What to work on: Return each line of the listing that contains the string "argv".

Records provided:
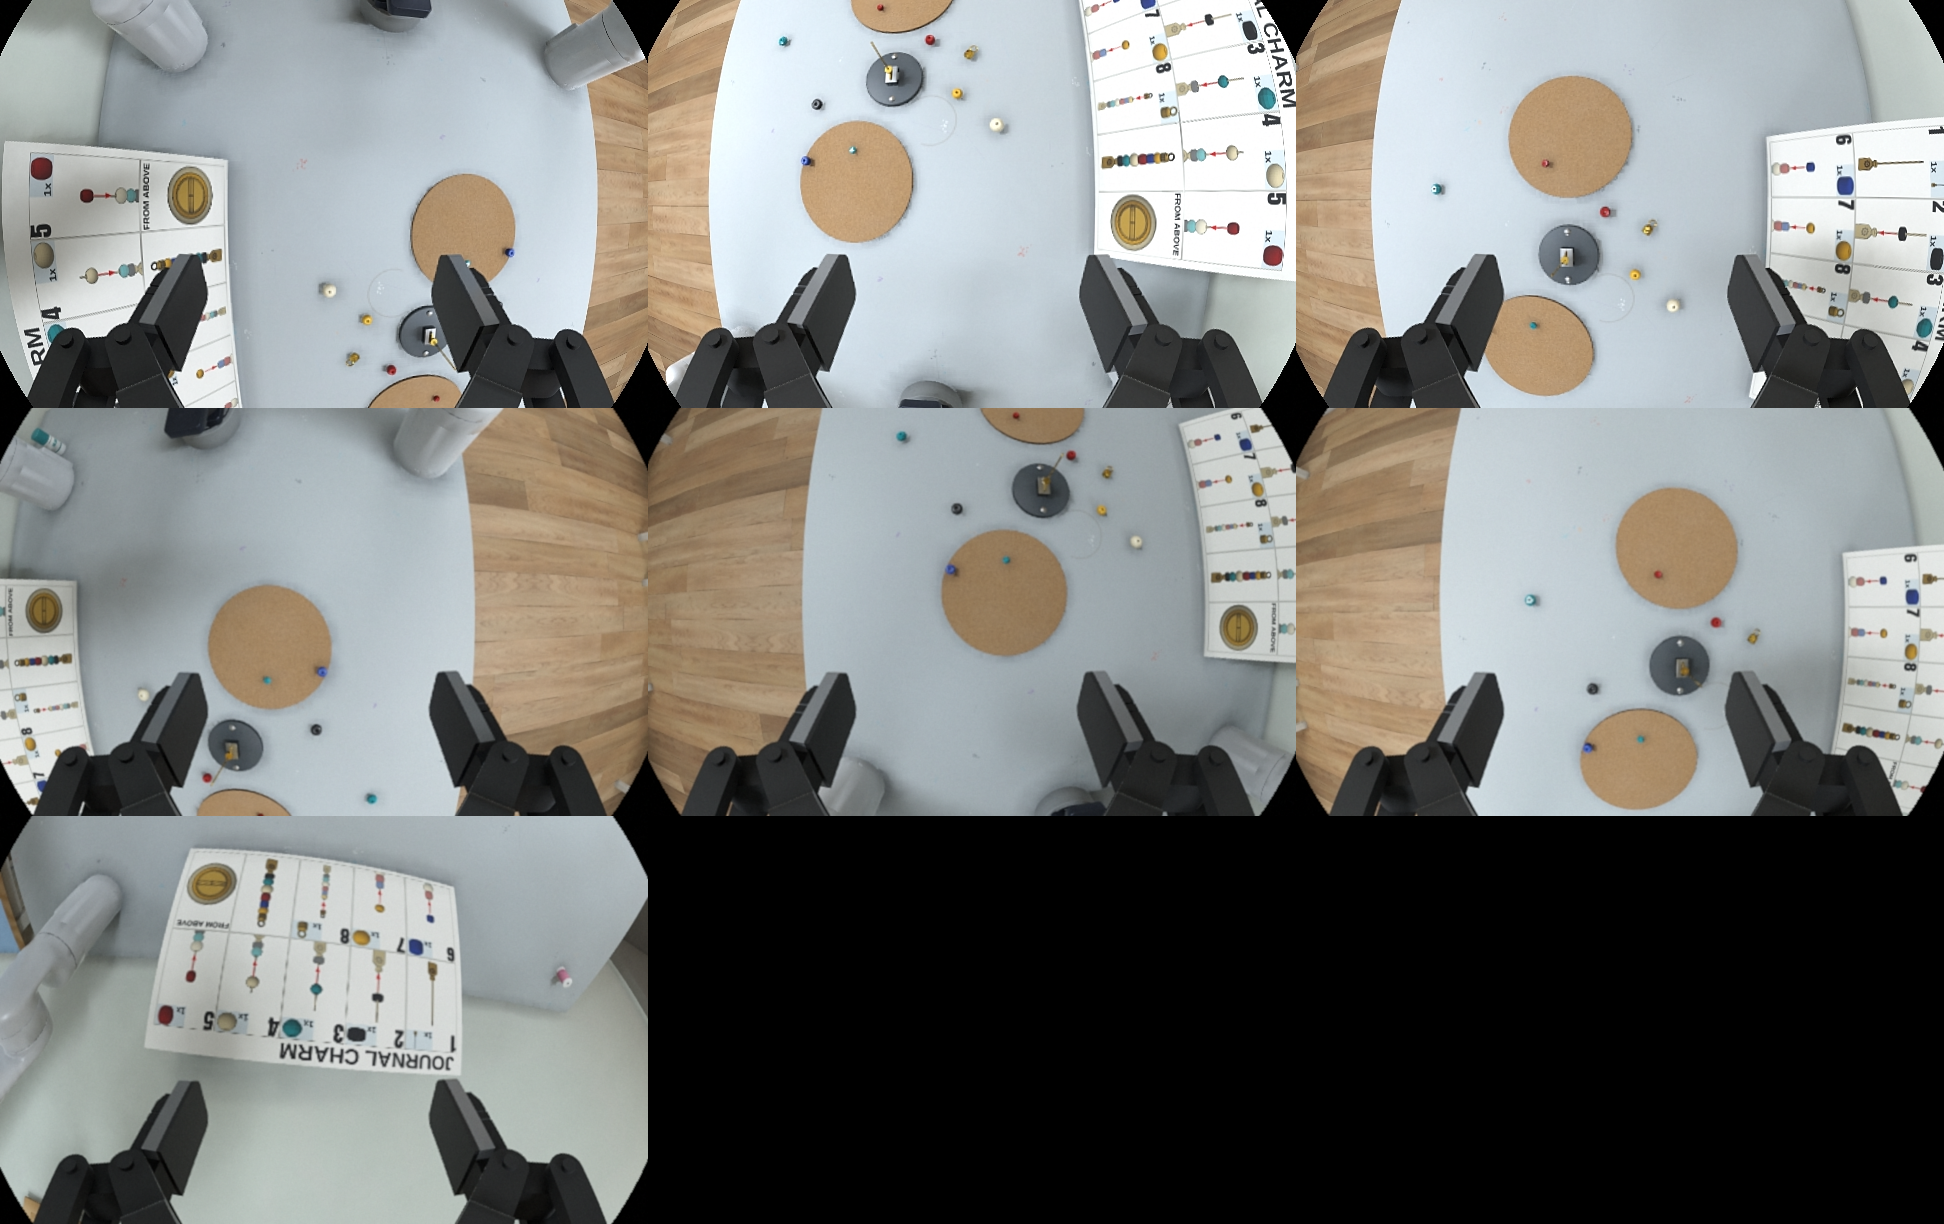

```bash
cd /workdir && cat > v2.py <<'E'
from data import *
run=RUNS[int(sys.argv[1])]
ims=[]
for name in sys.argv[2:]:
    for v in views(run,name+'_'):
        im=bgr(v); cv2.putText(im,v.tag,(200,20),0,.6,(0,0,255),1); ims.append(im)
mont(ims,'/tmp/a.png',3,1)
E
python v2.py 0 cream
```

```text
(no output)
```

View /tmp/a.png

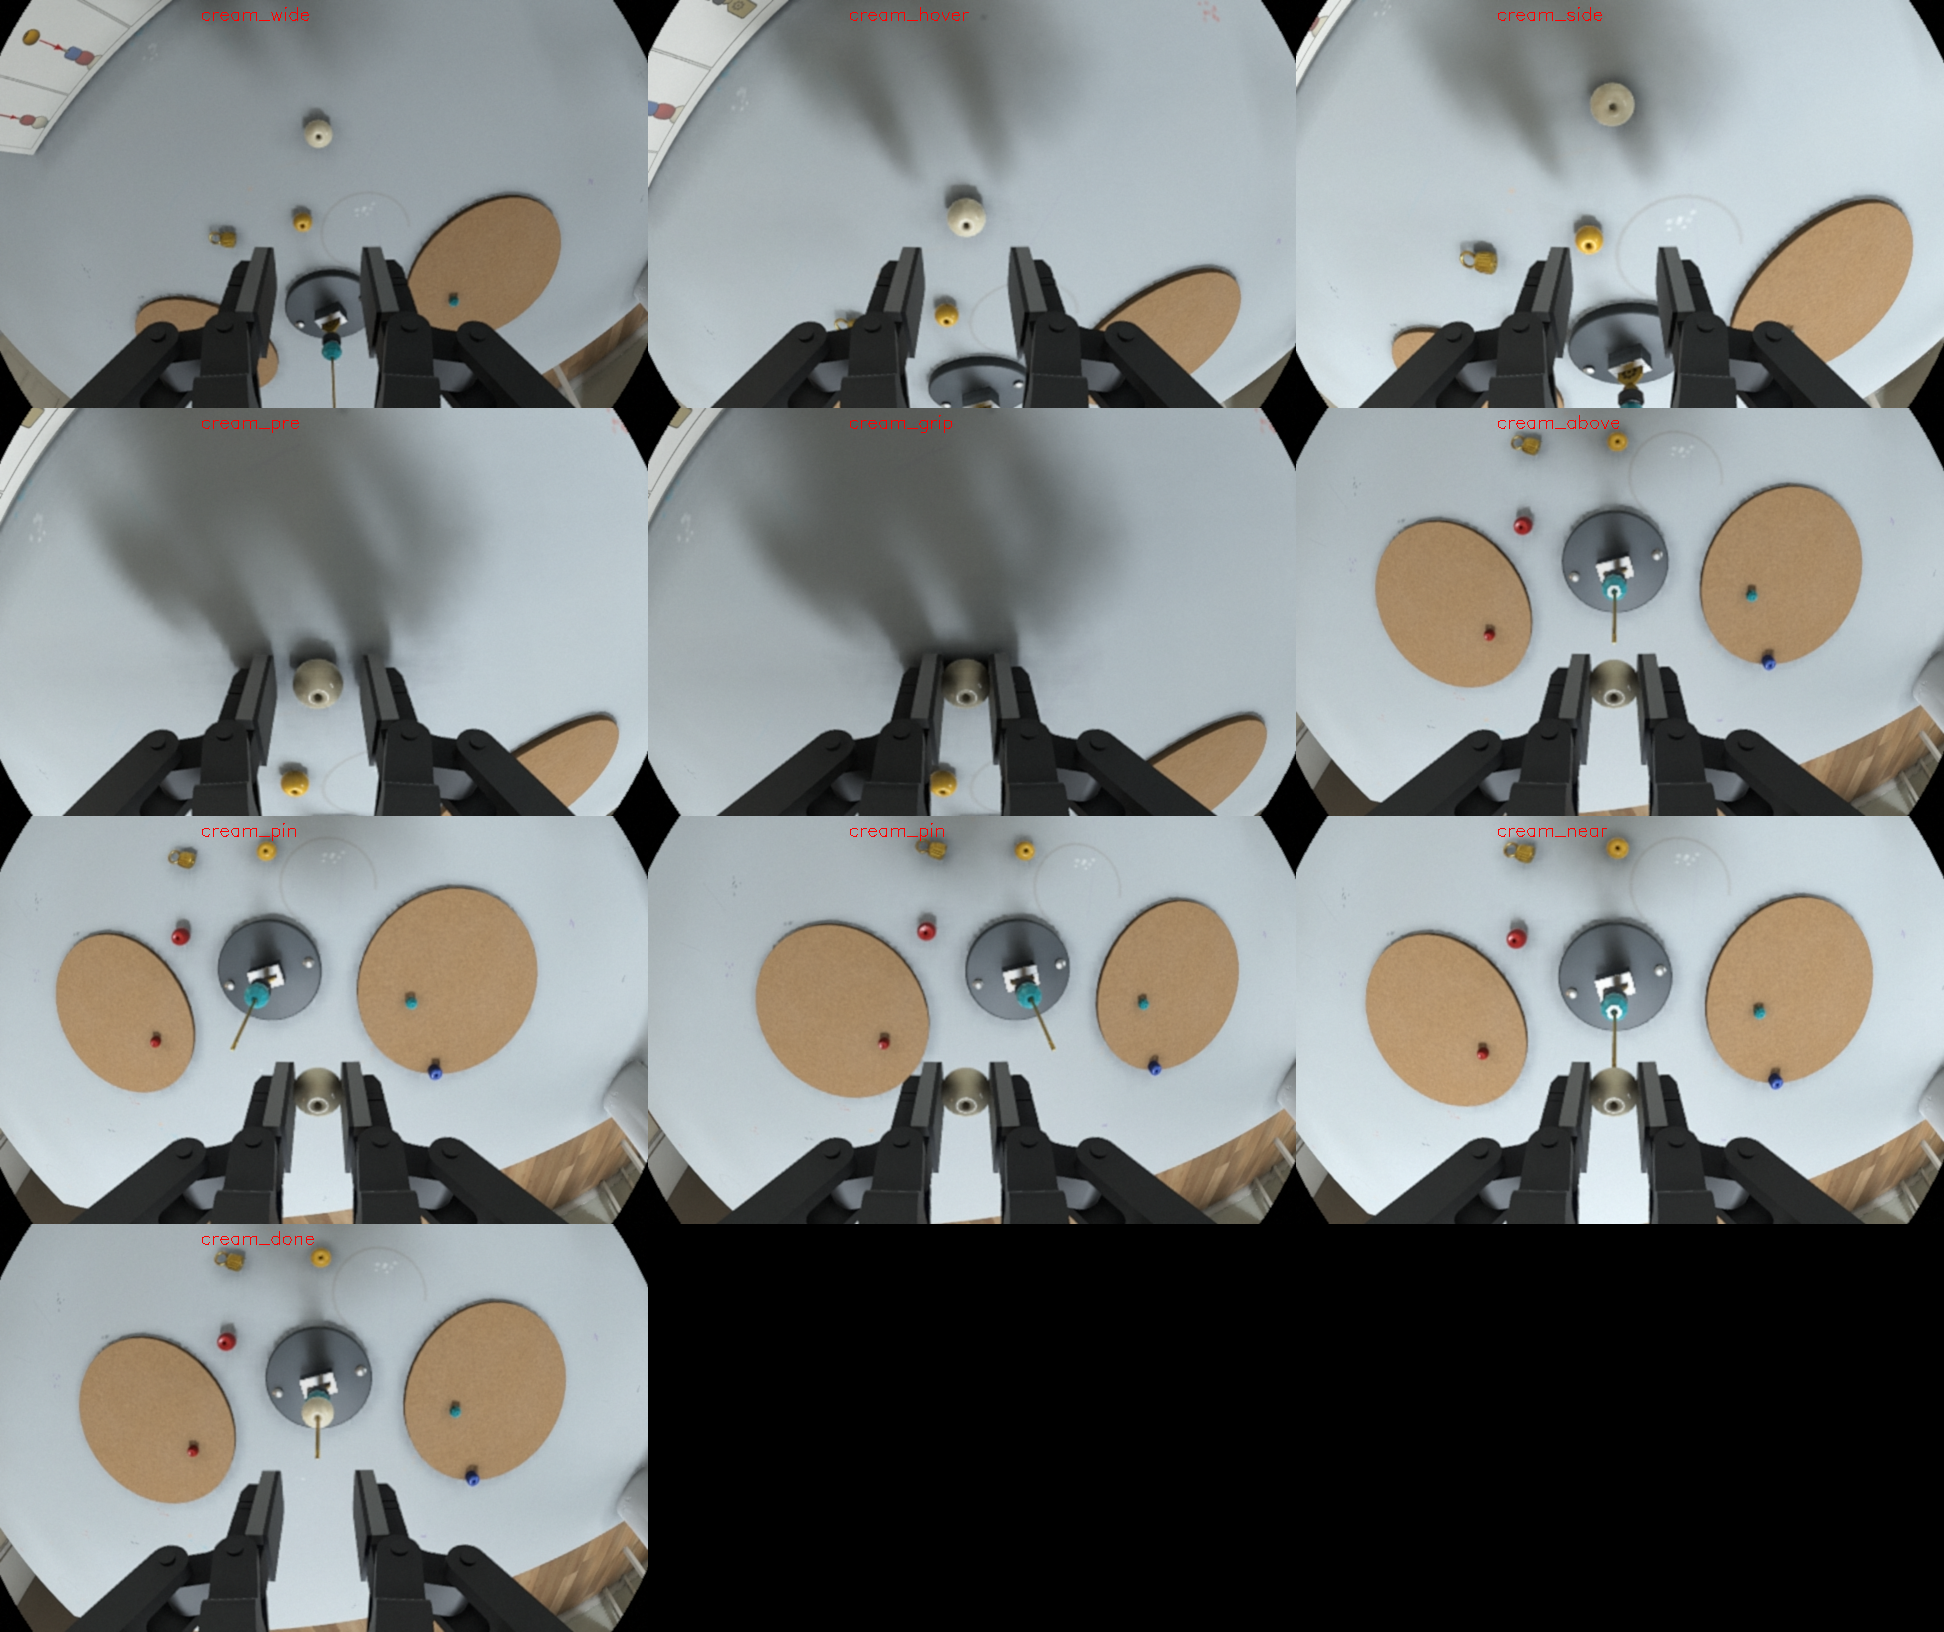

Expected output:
run=RUNS[int(sys.argv[1])]
for name in sys.argv[2:]:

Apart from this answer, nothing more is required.